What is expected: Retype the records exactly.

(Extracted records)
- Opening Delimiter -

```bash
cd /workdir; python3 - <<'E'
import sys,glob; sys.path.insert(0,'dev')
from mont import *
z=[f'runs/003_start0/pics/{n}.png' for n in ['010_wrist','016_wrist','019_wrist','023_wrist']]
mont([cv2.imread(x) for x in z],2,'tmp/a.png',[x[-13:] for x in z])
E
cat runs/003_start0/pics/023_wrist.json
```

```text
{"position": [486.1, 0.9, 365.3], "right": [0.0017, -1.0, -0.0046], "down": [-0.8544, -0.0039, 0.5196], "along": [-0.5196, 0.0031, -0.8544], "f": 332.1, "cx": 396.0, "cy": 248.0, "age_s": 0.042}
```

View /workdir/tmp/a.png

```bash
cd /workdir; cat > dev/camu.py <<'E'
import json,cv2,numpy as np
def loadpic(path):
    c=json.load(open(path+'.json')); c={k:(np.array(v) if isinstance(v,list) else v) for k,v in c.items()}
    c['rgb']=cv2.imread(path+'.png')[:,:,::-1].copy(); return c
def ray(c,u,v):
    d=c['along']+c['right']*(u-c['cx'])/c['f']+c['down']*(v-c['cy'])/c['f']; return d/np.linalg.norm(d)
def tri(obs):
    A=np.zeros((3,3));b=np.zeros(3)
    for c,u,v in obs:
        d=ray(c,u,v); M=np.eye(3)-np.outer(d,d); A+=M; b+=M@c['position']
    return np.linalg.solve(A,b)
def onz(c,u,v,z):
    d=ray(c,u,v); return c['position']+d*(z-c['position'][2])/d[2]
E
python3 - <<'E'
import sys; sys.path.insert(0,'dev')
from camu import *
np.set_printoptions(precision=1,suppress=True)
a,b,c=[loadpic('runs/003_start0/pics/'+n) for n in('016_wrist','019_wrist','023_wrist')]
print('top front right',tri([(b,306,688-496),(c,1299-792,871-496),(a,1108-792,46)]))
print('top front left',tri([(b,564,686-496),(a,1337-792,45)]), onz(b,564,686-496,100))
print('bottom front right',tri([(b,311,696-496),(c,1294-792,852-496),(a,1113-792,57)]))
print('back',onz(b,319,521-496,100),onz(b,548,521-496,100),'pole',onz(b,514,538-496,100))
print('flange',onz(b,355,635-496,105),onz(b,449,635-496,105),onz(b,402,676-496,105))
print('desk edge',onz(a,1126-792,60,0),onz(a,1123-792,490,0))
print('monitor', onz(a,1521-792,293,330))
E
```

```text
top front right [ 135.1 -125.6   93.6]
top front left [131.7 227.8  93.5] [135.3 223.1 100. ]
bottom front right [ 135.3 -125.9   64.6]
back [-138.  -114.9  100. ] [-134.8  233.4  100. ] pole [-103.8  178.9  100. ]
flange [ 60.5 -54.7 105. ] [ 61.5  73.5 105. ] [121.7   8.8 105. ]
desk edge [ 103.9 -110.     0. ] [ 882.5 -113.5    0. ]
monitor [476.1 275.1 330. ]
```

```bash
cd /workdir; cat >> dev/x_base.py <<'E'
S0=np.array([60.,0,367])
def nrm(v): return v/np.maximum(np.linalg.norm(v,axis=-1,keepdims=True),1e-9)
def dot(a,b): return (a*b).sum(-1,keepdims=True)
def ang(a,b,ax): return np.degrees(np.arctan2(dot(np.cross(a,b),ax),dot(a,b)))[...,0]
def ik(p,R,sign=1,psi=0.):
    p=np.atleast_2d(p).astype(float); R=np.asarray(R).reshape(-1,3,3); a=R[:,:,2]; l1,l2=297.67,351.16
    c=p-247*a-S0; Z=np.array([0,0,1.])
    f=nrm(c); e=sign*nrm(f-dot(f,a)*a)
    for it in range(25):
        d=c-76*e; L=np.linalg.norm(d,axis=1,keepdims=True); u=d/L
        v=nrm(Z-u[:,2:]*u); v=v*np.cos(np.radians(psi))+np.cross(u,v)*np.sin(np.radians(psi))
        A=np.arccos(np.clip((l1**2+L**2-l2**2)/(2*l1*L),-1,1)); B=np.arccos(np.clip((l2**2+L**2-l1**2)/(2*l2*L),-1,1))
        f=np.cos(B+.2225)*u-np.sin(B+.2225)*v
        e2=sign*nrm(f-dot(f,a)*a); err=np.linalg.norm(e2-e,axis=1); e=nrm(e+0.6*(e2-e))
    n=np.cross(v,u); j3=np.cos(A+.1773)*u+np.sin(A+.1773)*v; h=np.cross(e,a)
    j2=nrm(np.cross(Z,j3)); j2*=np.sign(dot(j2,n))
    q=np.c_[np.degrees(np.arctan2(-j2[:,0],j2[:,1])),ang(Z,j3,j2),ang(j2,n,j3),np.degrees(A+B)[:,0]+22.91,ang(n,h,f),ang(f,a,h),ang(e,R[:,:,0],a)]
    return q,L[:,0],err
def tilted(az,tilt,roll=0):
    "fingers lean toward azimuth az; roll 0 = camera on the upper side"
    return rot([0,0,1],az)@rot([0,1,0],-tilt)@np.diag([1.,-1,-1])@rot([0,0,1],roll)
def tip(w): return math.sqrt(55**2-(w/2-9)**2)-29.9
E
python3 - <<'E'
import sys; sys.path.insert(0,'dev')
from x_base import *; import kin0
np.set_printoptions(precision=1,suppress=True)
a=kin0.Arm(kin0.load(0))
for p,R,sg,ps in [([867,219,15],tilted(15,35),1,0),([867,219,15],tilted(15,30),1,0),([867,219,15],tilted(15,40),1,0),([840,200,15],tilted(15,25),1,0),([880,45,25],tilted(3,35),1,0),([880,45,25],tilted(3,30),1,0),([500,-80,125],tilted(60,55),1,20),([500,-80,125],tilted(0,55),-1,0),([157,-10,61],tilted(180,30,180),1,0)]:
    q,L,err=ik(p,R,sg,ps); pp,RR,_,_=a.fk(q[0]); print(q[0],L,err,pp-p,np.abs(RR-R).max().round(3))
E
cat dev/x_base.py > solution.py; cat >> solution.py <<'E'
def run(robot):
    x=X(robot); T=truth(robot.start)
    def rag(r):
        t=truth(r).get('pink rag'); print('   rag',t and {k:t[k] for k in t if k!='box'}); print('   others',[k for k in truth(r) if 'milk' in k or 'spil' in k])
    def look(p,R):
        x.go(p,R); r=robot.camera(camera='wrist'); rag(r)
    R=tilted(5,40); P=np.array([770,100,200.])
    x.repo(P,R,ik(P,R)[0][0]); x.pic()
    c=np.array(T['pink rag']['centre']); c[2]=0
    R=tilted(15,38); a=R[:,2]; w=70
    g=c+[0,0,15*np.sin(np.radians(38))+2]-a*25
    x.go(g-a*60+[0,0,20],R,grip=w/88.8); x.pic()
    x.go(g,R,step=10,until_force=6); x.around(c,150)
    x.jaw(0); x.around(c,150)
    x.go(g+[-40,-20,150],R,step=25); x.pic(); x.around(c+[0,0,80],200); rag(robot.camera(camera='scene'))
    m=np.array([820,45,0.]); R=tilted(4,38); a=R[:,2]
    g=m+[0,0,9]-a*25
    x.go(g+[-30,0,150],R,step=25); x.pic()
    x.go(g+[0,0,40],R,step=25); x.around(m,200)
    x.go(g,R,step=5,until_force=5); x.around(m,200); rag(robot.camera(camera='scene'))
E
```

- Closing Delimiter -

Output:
```bash
cd /workdir; python3 - <<'E'
import sys,glob; sys.path.insert(0,'dev')
from mont import *
z=[f'runs/003_start0/pics/{n}.png' for n in ['010_wrist','016_wrist','019_wrist','023_wrist']]
mont([cv2.imread(x) for x in z],2,'tmp/a.png',[x[-13:] for x in z])
E
cat runs/003_start0/pics/023_wrist.json
```

```text
{"position": [486.1, 0.9, 365.3], "right": [0.0017, -1.0, -0.0046], "down": [-0.8544, -0.0039, 0.5196], "along": [-0.5196, 0.0031, -0.8544], "f": 332.1, "cx": 396.0, "cy": 248.0, "age_s": 0.042}
```

View /workdir/tmp/a.png

```bash
cd /workdir; cat > dev/camu.py <<'E'
import json,cv2,numpy as np
def loadpic(path):
    c=json.load(open(path+'.json')); c={k:(np.array(v) if isinstance(v,list) else v) for k,v in c.items()}
    c['rgb']=cv2.imread(path+'.png')[:,:,::-1].copy(); return c
def ray(c,u,v):
    d=c['along']+c['right']*(u-c['cx'])/c['f']+c['down']*(v-c['cy'])/c['f']; return d/np.linalg.norm(d)
def tri(obs):
    A=np.zeros((3,3));b=np.zeros(3)
    for c,u,v in obs:
        d=ray(c,u,v); M=np.eye(3)-np.outer(d,d); A+=M; b+=M@c['position']
    return np.linalg.solve(A,b)
def onz(c,u,v,z):
    d=ray(c,u,v); return c['position']+d*(z-c['position'][2])/d[2]
E
python3 - <<'E'
import sys; sys.path.insert(0,'dev')
from camu import *
np.set_printoptions(precision=1,suppress=True)
a,b,c=[loadpic('runs/003_start0/pics/'+n) for n in('016_wrist','019_wrist','023_wrist')]
print('top front right',tri([(b,306,688-496),(c,1299-792,871-496),(a,1108-792,46)]))
print('top front left',tri([(b,564,686-496),(a,1337-792,45)]), onz(b,564,686-496,100))
print('bottom front right',tri([(b,311,696-496),(c,1294-792,852-496),(a,1113-792,57)]))
print('back',onz(b,319,521-496,100),onz(b,548,521-496,100),'pole',onz(b,514,538-496,100))
print('flange',onz(b,355,635-496,105),onz(b,449,635-496,105),onz(b,402,676-496,105))
print('desk edge',onz(a,1126-792,60,0),onz(a,1123-792,490,0))
print('monitor', onz(a,1521-792,293,330))
E
```

```text
top front right [ 135.1 -125.6   93.6]
top front left [131.7 227.8  93.5] [135.3 223.1 100. ]
bottom front right [ 135.3 -125.9   64.6]
back [-138.  -114.9  100. ] [-134.8  233.4  100. ] pole [-103.8  178.9  100. ]
flange [ 60.5 -54.7 105. ] [ 61.5  73.5 105. ] [121.7   8.8 105. ]
desk edge [ 103.9 -110.     0. ] [ 882.5 -113.5    0. ]
monitor [476.1 275.1 330. ]
```

```bash
cd /workdir; cat >> dev/x_base.py <<'E'
S0=np.array([60.,0,367])
def nrm(v): return v/np.maximum(np.linalg.norm(v,axis=-1,keepdims=True),1e-9)
def dot(a,b): return (a*b).sum(-1,keepdims=True)
def ang(a,b,ax): return np.degrees(np.arctan2(dot(np.cross(a,b),ax),dot(a,b)))[...,0]
def ik(p,R,sign=1,psi=0.):
    p=np.atleast_2d(p).astype(float); R=np.asarray(R).reshape(-1,3,3); a=R[:,:,2]; l1,l2=297.67,351.16
    c=p-247*a-S0; Z=np.array([0,0,1.])
    f=nrm(c); e=sign*nrm(f-dot(f,a)*a)
    for it in range(25):
        d=c-76*e; L=np.linalg.norm(d,axis=1,keepdims=True); u=d/L
        v=nrm(Z-u[:,2:]*u); v=v*np.cos(np.radians(psi))+np.cross(u,v)*np.sin(np.radians(psi))
        A=np.arccos(np.clip((l1**2+L**2-l2**2)/(2*l1*L),-1,1)); B=np.arccos(np.clip((l2**2+L**2-l1**2)/(2*l2*L),-1,1))
        f=np.cos(B+.2225)*u-np.sin(B+.2225)*v
        e2=sign*nrm(f-dot(f,a)*a); err=np.linalg.norm(e2-e,axis=1); e=nrm(e+0.6*(e2-e))
    n=np.cross(v,u); j3=np.cos(A+.1773)*u+np.sin(A+.1773)*v; h=np.cross(e,a)
    j2=nrm(np.cross(Z,j3)); j2*=np.sign(dot(j2,n))
    q=np.c_[np.degrees(np.arctan2(-j2[:,0],j2[:,1])),ang(Z,j3,j2),ang(j2,n,j3),np.degrees(A+B)[:,0]+22.91,ang(n,h,f),ang(f,a,h),ang(e,R[:,:,0],a)]
    return q,L[:,0],err
def tilted(az,tilt,roll=0):
    "fingers lean toward azimuth az; roll 0 = camera on the upper side"
    return rot([0,0,1],az)@rot([0,1,0],-tilt)@np.diag([1.,-1,-1])@rot([0,0,1],roll)
def tip(w): return math.sqrt(55**2-(w/2-9)**2)-29.9
E
python3 - <<'E'
import sys; sys.path.insert(0,'dev')
from x_base import *; import kin0
np.set_printoptions(precision=1,suppress=True)
a=kin0.Arm(kin0.load(0))
for p,R,sg,ps in [([867,219,15],tilted(15,35),1,0),([867,219,15],tilted(15,30),1,0),([867,219,15],tilted(15,40),1,0),([840,200,15],tilted(15,25),1,0),([880,45,25],tilted(3,35),1,0),([880,45,25],tilted(3,30),1,0),([500,-80,125],tilted(60,55),1,20),([500,-80,125],tilted(0,55),-1,0),([157,-10,61],tilted(180,30,180),1,0)]:
    q,L,err=ik(p,R,sg,ps); pp,RR,_,_=a.fk(q[0]); print(q[0],L,err,pp-p,np.abs(RR-R).max().round(3))
E
cat dev/x_base.py > solution.py; cat >> solution.py <<'E'
def run(robot):
    x=X(robot); T=truth(robot.start)
    def rag(r):
        t=truth(r).get('pink rag'); print('   rag',t and {k:t[k] for k in t if k!='box'}); print('   others',[k for k in truth(r) if 'milk' in k or 'spil' in k])
    def look(p,R):
        x.go(p,R); r=robot.camera(camera='wrist'); rag(r)
    R=tilted(5,40); P=np.array([770,100,200.])
    x.repo(P,R,ik(P,R)[0][0]); x.pic()
    c=np.array(T['pink rag']['centre']); c[2]=0
    R=tilted(15,38); a=R[:,2]; w=70
    g=c+[0,0,15*np.sin(np.radians(38))+2]-a*25
    x.go(g-a*60+[0,0,20],R,grip=w/88.8); x.pic()
    x.go(g,R,step=10,until_force=6); x.around(c,150)
    x.jaw(0); x.around(c,150)
    x.go(g+[-40,-20,150],R,step=25); x.pic(); x.around(c+[0,0,80],200); rag(robot.camera(camera='scene'))
    m=np.array([820,45,0.]); R=tilted(4,38); a=R[:,2]
    g=m+[0,0,9]-a*25
    x.go(g+[-30,0,150],R,step=25); x.pic()
    x.go(g+[0,0,40],R,step=25); x.around(m,200)
    x.go(g,R,step=5,until_force=5); x.around(m,200); rag(robot.camera(camera='scene'))
E
```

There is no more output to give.